There’s a Chinese saying that the fates are winds that blow through our lives from every angle, urging us along the paths of time. Those who are strong-willed may fight the storm and possibly choose their own road, while the weak must go where they are blown. I say I have not been so much pushed by winds as pulled forward by the force of my decisions. And all the while, I have longed for that which I could not have. At the time when it seemed that everything I’d ever wanted was finally within reach, I made a decision that changed the trajectory of the rest of my life.

From my position outside the window of the bridal shop now, I can see the little girl sitting quietly at the mannequin’s feet, eyes shut, the heavy folds of falling fabric closing her in, and I think, This isn’t the life I wanted for my child. I know how it will go: she already spends all of her time after school at the shop, helping with small tasks like sorting beads; later, she will learn to sew by hand and then on the machines until, finally, she can take over some of the embroidery and finishing work, and then she too will spend her days and weekends bent over the unending yards of fabric. For her, there will be no playing at friends’ houses, no swimming lessons, no summers at the beach, not much of anything at all except for the unrelenting rhythm of the sewing needle.

But then we both look up as her father walks in and after all these years and all that’s passed, my heart stirs like a wounded animal in my chest.

Was I ever as beautiful as she? There are almost no pictures of me as a child. We couldn’t afford a camera. The first snapshot taken of me in the U.S. was a school photo, from the year I came to America. I was eleven. There came a moment later in my life when I wanted to move on, and I ripped this picture up. But instead of discarding the pieces, I tucked them away in an envelope.

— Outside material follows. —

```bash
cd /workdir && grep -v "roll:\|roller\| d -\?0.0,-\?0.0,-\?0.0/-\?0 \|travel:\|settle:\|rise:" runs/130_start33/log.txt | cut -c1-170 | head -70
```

Recently, I found that envelope and brushed off the dust. I broke open the seal and touched the torn bits of paper inside: here was the tip of an ear, a part of the jaw. My hair had been cut by my mother, unevenly and too short, parted far to the right and swept over my forehead in a boy’s hairstyle. The word PROOF covers much of my face and a part of my blue polyester shirt. We hadn’t been able to pay for the actual photo, so we’d kept this sample they’d sent home.

But when I join the ripped pieces of the photo and put together the puzzle, my eyes still gaze directly at the camera, their hope and ambition clear to all who care to look. If only I’d known.